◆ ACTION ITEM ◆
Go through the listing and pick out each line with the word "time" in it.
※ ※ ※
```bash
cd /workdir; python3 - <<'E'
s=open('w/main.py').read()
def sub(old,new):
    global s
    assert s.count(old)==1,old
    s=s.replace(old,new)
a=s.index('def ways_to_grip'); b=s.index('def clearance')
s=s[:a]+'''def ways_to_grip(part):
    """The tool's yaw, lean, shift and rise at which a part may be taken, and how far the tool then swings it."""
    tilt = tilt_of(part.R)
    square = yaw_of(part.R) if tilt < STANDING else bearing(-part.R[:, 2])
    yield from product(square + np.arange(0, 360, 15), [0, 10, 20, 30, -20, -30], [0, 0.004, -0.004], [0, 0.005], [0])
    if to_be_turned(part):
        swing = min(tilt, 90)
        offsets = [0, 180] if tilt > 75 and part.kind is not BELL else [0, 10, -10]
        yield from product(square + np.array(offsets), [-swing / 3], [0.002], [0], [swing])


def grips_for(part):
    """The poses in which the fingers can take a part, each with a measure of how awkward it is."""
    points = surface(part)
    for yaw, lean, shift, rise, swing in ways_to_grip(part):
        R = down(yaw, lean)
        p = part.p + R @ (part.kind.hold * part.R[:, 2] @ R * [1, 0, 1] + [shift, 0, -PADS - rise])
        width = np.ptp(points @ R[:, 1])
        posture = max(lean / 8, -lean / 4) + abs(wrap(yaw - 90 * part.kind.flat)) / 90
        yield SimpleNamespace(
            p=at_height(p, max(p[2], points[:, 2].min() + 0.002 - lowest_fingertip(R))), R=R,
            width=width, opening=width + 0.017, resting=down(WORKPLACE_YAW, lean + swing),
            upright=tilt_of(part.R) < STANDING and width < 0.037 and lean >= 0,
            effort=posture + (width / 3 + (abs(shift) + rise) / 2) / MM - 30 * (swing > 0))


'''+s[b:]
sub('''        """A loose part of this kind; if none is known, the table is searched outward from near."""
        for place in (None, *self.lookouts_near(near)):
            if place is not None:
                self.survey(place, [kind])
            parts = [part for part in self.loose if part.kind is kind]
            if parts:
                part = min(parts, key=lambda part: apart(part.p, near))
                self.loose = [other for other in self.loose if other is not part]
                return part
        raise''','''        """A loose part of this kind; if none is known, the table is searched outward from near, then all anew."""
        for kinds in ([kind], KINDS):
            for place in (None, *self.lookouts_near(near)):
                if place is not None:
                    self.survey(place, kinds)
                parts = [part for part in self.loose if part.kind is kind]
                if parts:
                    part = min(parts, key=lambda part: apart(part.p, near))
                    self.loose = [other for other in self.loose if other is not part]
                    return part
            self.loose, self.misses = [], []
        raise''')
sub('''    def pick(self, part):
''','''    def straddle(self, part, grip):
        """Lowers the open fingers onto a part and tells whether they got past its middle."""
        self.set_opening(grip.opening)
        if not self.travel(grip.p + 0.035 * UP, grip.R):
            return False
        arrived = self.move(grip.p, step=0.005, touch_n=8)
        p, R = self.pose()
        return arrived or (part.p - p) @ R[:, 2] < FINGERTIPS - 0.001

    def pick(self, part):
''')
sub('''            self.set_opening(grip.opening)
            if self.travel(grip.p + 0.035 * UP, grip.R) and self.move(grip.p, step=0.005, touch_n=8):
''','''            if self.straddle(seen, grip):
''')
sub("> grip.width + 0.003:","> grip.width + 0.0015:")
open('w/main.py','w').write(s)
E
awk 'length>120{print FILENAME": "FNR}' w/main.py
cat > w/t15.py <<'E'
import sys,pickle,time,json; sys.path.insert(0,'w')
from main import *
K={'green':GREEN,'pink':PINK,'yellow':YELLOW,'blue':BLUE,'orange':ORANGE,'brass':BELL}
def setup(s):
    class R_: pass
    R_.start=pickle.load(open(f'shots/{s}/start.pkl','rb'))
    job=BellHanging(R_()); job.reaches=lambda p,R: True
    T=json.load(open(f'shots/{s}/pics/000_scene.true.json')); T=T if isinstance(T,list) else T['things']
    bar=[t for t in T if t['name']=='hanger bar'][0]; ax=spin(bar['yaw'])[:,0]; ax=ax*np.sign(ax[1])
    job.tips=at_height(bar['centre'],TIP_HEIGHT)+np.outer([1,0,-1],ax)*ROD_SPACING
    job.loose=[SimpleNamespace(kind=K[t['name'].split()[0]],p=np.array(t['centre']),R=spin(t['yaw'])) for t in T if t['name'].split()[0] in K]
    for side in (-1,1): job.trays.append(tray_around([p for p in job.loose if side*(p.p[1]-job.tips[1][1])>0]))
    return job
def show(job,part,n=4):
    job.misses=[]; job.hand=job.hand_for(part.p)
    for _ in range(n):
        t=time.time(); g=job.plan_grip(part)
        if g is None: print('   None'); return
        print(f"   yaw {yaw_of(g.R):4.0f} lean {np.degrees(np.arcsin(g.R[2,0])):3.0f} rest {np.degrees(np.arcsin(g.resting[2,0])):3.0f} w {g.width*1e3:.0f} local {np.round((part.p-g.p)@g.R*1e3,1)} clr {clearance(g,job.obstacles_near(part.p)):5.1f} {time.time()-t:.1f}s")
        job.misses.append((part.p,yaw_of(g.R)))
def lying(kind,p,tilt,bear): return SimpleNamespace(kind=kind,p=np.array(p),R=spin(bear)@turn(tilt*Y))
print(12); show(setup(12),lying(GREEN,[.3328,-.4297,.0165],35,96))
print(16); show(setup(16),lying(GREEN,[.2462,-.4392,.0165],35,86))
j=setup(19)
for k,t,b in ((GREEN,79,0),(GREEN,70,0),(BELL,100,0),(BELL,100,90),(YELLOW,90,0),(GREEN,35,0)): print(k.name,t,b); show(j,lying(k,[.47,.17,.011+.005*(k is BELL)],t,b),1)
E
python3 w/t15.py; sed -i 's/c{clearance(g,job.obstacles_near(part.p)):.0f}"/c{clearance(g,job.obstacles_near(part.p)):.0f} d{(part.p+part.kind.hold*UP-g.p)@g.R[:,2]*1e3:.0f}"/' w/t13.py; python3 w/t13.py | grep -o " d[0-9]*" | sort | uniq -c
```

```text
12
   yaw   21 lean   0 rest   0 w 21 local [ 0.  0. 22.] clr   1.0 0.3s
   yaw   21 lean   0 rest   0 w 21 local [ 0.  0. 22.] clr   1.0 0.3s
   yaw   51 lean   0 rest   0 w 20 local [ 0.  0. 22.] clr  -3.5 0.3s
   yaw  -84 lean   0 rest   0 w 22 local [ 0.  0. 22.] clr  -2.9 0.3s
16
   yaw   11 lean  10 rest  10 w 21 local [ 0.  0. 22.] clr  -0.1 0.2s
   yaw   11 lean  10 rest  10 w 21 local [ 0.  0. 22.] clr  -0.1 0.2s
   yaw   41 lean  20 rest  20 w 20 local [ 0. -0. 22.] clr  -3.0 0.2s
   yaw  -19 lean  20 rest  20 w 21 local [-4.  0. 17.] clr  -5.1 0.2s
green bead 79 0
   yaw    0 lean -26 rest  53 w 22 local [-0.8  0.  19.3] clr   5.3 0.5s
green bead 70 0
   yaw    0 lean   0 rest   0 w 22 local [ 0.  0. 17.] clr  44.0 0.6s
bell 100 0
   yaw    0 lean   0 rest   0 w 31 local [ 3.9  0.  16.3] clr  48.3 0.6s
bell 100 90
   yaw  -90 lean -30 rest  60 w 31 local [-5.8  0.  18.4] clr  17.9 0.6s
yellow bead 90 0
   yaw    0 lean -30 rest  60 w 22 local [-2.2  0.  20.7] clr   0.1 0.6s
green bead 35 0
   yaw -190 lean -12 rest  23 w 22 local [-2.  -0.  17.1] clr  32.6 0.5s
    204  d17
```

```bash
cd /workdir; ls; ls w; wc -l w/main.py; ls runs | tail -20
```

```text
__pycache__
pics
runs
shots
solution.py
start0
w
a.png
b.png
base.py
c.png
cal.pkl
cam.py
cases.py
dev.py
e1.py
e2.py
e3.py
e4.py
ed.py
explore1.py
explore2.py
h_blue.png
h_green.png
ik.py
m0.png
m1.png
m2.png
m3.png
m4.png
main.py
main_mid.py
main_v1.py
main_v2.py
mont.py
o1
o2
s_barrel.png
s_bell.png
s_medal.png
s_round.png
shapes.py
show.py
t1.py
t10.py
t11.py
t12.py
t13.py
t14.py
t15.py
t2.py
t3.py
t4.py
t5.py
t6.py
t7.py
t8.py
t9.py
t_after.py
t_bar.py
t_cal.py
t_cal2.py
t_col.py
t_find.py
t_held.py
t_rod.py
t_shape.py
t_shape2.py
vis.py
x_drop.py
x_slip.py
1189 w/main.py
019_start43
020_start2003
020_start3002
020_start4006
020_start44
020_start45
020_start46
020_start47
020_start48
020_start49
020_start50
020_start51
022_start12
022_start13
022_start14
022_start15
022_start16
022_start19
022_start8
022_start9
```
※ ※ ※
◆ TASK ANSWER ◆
import sys,pickle,time,json; sys.path.insert(0,'w')
        t=time.time(); g=job.plan_grip(part)
        print(f"   yaw {yaw_of(g.R):4.0f} lean {np.degrees(np.arcsin(g.R[2,0])):3.0f} rest {np.degrees(np.arcsin(g.resting[2,0])):3.0f} w {g.width*1e3:.0f} local {np.round((part.p-g.p)@g.R*1e3,1)} clr {clearance(g,job.obstacles_near(part.p)):5.1f} {time.time()-t:.1f}s")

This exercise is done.